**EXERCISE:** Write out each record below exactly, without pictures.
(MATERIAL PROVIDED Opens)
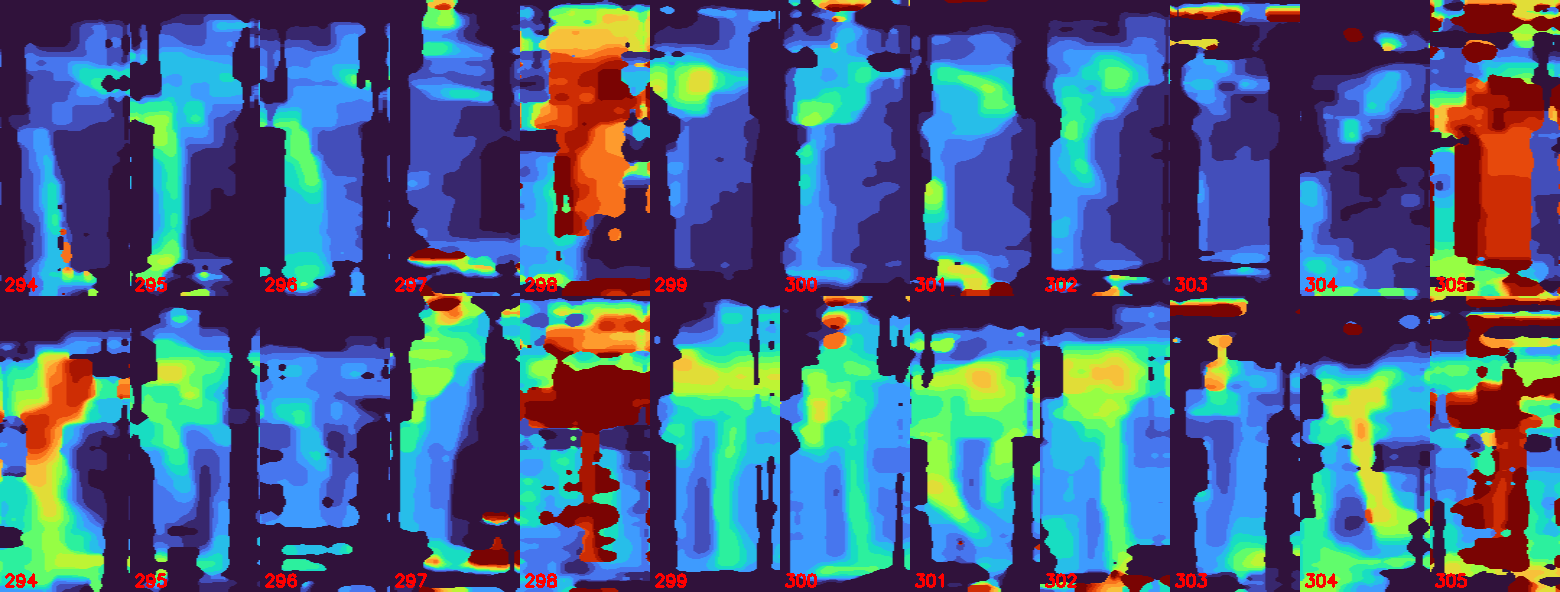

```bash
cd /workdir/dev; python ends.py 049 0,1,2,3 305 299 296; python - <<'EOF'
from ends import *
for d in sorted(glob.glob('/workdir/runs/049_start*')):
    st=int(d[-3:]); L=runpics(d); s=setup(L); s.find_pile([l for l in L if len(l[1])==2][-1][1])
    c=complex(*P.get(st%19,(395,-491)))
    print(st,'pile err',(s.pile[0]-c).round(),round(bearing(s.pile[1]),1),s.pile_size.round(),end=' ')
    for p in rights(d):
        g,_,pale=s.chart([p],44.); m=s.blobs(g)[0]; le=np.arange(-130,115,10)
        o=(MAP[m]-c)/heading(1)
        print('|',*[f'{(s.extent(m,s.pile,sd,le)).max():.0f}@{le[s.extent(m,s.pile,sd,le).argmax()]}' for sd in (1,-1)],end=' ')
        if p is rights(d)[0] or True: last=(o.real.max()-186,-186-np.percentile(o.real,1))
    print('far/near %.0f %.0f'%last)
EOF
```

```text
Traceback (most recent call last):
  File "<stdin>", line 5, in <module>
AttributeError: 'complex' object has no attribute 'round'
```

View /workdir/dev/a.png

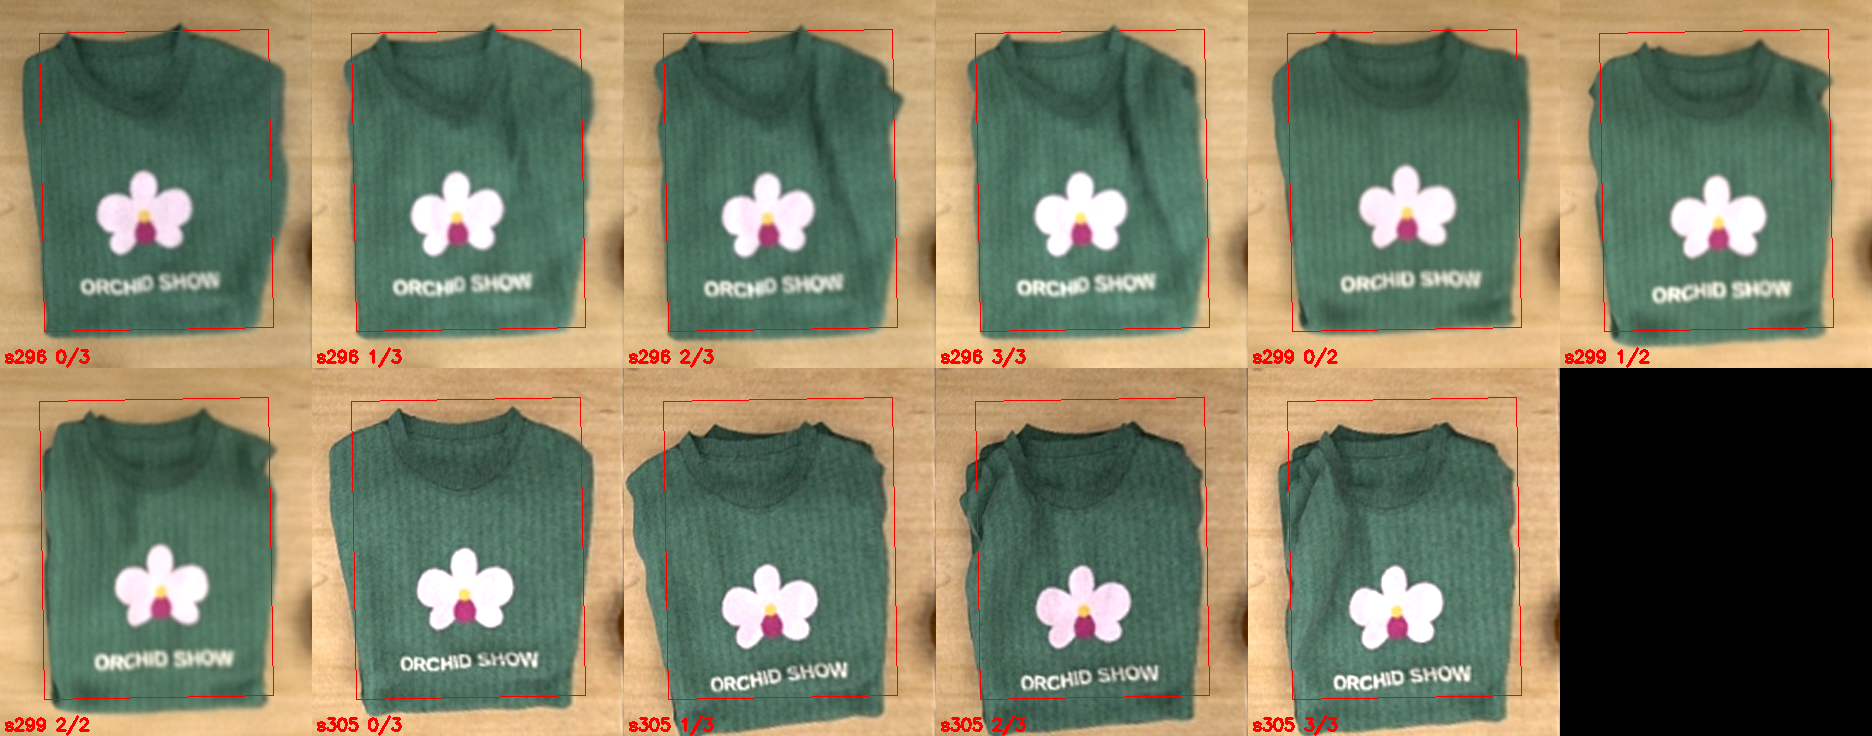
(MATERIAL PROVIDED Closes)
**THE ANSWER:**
```bash
cd /workdir/dev; python ends.py 049 0,1,2,3 305 299 296; python - <<'EOF'
from ends import *
for d in sorted(glob.glob('/workdir/runs/049_start*')):
    st=int(d[-3:]); L=runpics(d); s=setup(L); s.find_pile([l for l in L if len(l[1])==2][-1][1])
    c=complex(*P.get(st%19,(395,-491)))
    print(st,'pile err',(s.pile[0]-c).round(),round(bearing(s.pile[1]),1),s.pile_size.round(),end=' ')
    for p in rights(d):
        g,_,pale=s.chart([p],44.); m=s.blobs(g)[0]; le=np.arange(-130,115,10)
        o=(MAP[m]-c)/heading(1)
        print('|',*[f'{(s.extent(m,s.pile,sd,le)).max():.0f}@{le[s.extent(m,s.pile,sd,le).argmax()]}' for sd in (1,-1)],end=' ')
        if p is rights(d)[0] or True: last=(o.real.max()-186,-186-np.percentile(o.real,1))
    print('far/near %.0f %.0f'%last)
EOF
```

```text
Traceback (most recent call last):
  File "<stdin>", line 5, in <module>
AttributeError: 'complex' object has no attribute 'round'
```

View /workdir/dev/a.png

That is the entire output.